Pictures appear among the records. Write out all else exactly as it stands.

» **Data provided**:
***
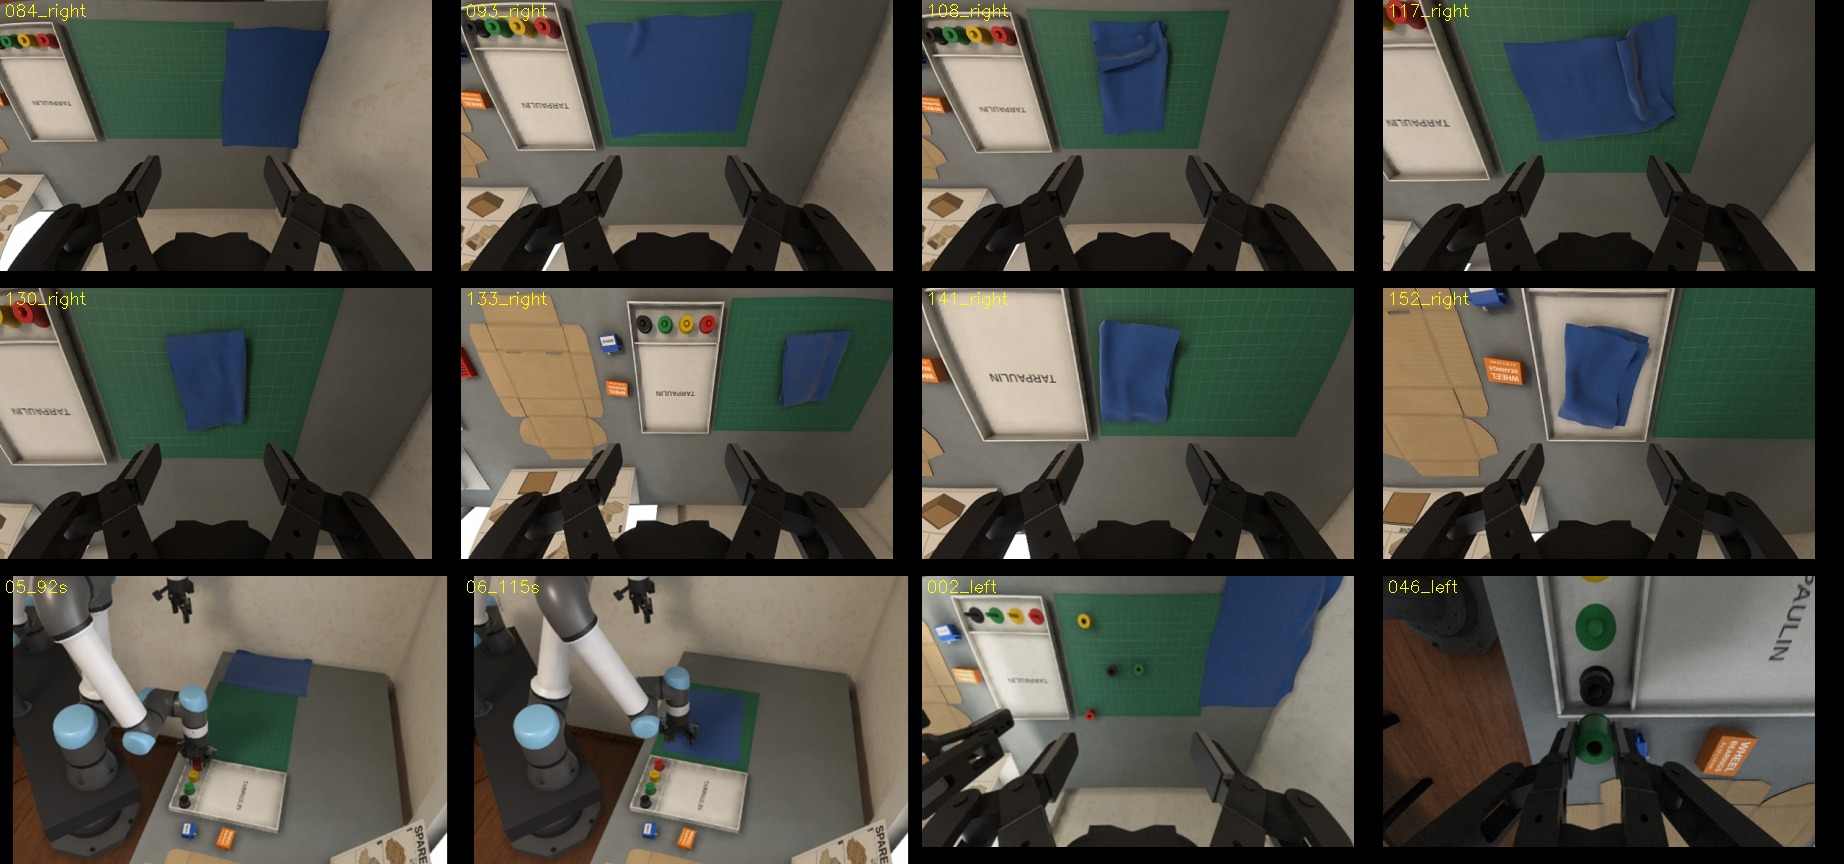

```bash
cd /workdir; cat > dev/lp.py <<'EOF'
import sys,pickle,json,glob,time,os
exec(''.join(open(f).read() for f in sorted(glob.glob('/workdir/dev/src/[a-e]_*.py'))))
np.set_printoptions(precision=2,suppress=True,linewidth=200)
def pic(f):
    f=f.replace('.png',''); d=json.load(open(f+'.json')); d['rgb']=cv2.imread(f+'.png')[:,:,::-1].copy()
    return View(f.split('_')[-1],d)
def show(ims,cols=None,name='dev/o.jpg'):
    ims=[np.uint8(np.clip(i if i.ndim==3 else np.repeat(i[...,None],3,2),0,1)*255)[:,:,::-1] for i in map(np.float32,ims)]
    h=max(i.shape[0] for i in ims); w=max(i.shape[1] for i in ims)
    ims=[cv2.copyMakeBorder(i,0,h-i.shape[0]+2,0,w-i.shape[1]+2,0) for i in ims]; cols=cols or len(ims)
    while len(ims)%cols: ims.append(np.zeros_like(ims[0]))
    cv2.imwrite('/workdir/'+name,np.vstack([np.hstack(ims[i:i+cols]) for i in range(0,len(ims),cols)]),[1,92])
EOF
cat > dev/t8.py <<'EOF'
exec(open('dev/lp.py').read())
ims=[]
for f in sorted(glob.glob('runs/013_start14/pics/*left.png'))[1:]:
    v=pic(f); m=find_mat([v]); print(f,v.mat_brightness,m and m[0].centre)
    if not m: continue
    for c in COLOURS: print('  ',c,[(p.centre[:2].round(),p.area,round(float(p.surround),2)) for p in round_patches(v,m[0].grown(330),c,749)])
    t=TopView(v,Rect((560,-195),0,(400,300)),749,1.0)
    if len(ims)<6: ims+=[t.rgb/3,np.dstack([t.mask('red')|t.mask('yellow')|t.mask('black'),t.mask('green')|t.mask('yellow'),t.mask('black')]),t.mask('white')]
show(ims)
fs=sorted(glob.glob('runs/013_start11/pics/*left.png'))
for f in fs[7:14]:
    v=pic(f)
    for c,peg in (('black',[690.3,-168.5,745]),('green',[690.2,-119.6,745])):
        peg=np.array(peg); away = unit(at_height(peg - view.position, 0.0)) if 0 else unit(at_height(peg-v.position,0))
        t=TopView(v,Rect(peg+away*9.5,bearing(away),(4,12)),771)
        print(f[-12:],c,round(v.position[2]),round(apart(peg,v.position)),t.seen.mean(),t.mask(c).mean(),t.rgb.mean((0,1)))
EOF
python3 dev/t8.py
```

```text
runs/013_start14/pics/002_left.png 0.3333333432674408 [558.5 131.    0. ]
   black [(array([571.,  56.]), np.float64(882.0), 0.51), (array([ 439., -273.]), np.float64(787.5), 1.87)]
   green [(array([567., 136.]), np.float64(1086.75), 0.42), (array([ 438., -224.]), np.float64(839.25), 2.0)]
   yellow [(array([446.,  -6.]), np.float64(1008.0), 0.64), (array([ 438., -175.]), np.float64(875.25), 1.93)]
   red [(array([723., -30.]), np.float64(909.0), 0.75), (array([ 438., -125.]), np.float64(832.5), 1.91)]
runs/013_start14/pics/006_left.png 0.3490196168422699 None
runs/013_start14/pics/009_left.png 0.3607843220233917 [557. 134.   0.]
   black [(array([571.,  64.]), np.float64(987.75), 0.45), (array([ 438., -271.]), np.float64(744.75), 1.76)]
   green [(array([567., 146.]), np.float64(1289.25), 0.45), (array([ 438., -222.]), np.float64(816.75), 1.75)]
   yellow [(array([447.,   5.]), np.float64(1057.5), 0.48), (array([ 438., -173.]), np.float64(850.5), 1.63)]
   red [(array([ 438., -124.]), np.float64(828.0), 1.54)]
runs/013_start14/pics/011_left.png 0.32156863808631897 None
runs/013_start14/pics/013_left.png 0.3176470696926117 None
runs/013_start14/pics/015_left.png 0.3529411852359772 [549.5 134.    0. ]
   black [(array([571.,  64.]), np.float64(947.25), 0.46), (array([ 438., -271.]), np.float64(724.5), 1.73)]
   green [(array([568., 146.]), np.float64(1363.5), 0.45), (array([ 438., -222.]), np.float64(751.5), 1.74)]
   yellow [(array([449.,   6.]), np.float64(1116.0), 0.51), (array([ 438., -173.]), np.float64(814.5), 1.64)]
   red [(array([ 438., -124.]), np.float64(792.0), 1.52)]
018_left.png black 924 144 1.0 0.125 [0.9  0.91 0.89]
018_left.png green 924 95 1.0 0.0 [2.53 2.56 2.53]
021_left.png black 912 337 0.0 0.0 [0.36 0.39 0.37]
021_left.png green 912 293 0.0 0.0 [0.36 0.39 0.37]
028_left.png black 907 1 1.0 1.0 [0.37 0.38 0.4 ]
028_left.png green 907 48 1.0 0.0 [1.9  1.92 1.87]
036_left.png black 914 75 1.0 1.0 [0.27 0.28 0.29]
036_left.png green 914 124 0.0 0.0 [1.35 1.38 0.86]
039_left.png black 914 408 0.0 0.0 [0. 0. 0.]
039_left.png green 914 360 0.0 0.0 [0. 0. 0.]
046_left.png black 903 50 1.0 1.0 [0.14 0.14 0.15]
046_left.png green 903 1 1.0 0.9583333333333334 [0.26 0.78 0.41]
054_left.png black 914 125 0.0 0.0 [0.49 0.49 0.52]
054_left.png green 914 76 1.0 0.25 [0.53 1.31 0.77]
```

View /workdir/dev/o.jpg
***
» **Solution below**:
```bash
cd /workdir; cat > dev/lp.py <<'EOF'
import sys,pickle,json,glob,time,os
exec(''.join(open(f).read() for f in sorted(glob.glob('/workdir/dev/src/[a-e]_*.py'))))
np.set_printoptions(precision=2,suppress=True,linewidth=200)
def pic(f):
    f=f.replace('.png',''); d=json.load(open(f+'.json')); d['rgb']=cv2.imread(f+'.png')[:,:,::-1].copy()
    return View(f.split('_')[-1],d)
def show(ims,cols=None,name='dev/o.jpg'):
    ims=[np.uint8(np.clip(i if i.ndim==3 else np.repeat(i[...,None],3,2),0,1)*255)[:,:,::-1] for i in map(np.float32,ims)]
    h=max(i.shape[0] for i in ims); w=max(i.shape[1] for i in ims)
    ims=[cv2.copyMakeBorder(i,0,h-i.shape[0]+2,0,w-i.shape[1]+2,0) for i in ims]; cols=cols or len(ims)
    while len(ims)%cols: ims.append(np.zeros_like(ims[0]))
    cv2.imwrite('/workdir/'+name,np.vstack([np.hstack(ims[i:i+cols]) for i in range(0,len(ims),cols)]),[1,92])
EOF
cat > dev/t8.py <<'EOF'
exec(open('dev/lp.py').read())
ims=[]
for f in sorted(glob.glob('runs/013_start14/pics/*left.png'))[1:]:
    v=pic(f); m=find_mat([v]); print(f,v.mat_brightness,m and m[0].centre)
    if not m: continue
    for c in COLOURS: print('  ',c,[(p.centre[:2].round(),p.area,round(float(p.surround),2)) for p in round_patches(v,m[0].grown(330),c,749)])
    t=TopView(v,Rect((560,-195),0,(400,300)),749,1.0)
    if len(ims)<6: ims+=[t.rgb/3,np.dstack([t.mask('red')|t.mask('yellow')|t.mask('black'),t.mask('green')|t.mask('yellow'),t.mask('black')]),t.mask('white')]
show(ims)
fs=sorted(glob.glob('runs/013_start11/pics/*left.png'))
for f in fs[7:14]:
    v=pic(f)
    for c,peg in (('black',[690.3,-168.5,745]),('green',[690.2,-119.6,745])):
        peg=np.array(peg); away = unit(at_height(peg - view.position, 0.0)) if 0 else unit(at_height(peg-v.position,0))
        t=TopView(v,Rect(peg+away*9.5,bearing(away),(4,12)),771)
        print(f[-12:],c,round(v.position[2]),round(apart(peg,v.position)),t.seen.mean(),t.mask(c).mean(),t.rgb.mean((0,1)))
EOF
python3 dev/t8.py
```

```text
runs/013_start14/pics/002_left.png 0.3333333432674408 [558.5 131.    0. ]
   black [(array([571.,  56.]), np.float64(882.0), 0.51), (array([ 439., -273.]), np.float64(787.5), 1.87)]
   green [(array([567., 136.]), np.float64(1086.75), 0.42), (array([ 438., -224.]), np.float64(839.25), 2.0)]
   yellow [(array([446.,  -6.]), np.float64(1008.0), 0.64), (array([ 438., -175.]), np.float64(875.25), 1.93)]
   red [(array([723., -30.]), np.float64(909.0), 0.75), (array([ 438., -125.]), np.float64(832.5), 1.91)]
runs/013_start14/pics/006_left.png 0.3490196168422699 None
runs/013_start14/pics/009_left.png 0.3607843220233917 [557. 134.   0.]
   black [(array([571.,  64.]), np.float64(987.75), 0.45), (array([ 438., -271.]), np.float64(744.75), 1.76)]
   green [(array([567., 146.]), np.float64(1289.25), 0.45), (array([ 438., -222.]), np.float64(816.75), 1.75)]
   yellow [(array([447.,   5.]), np.float64(1057.5), 0.48), (array([ 438., -173.]), np.float64(850.5), 1.63)]
   red [(array([ 438., -124.]), np.float64(828.0), 1.54)]
runs/013_start14/pics/011_left.png 0.32156863808631897 None
runs/013_start14/pics/013_left.png 0.3176470696926117 None
runs/013_start14/pics/015_left.png 0.3529411852359772 [549.5 134.    0. ]
   black [(array([571.,  64.]), np.float64(947.25), 0.46), (array([ 438., -271.]), np.float64(724.5), 1.73)]
   green [(array([568., 146.]), np.float64(1363.5), 0.45), (array([ 438., -222.]), np.float64(751.5), 1.74)]
   yellow [(array([449.,   6.]), np.float64(1116.0), 0.51), (array([ 438., -173.]), np.float64(814.5), 1.64)]
   red [(array([ 438., -124.]), np.float64(792.0), 1.52)]
018_left.png black 924 144 1.0 0.125 [0.9  0.91 0.89]
018_left.png green 924 95 1.0 0.0 [2.53 2.56 2.53]
021_left.png black 912 337 0.0 0.0 [0.36 0.39 0.37]
021_left.png green 912 293 0.0 0.0 [0.36 0.39 0.37]
028_left.png black 907 1 1.0 1.0 [0.37 0.38 0.4 ]
028_left.png green 907 48 1.0 0.0 [1.9  1.92 1.87]
036_left.png black 914 75 1.0 1.0 [0.27 0.28 0.29]
036_left.png green 914 124 0.0 0.0 [1.35 1.38 0.86]
039_left.png black 914 408 0.0 0.0 [0. 0. 0.]
039_left.png green 914 360 0.0 0.0 [0. 0. 0.]
046_left.png black 903 50 1.0 1.0 [0.14 0.14 0.15]
046_left.png green 903 1 1.0 0.9583333333333334 [0.26 0.78 0.41]
054_left.png black 914 125 0.0 0.0 [0.49 0.49 0.52]
054_left.png green 914 76 1.0 0.25 [0.53 1.31 0.77]
```

View /workdir/dev/o.jpg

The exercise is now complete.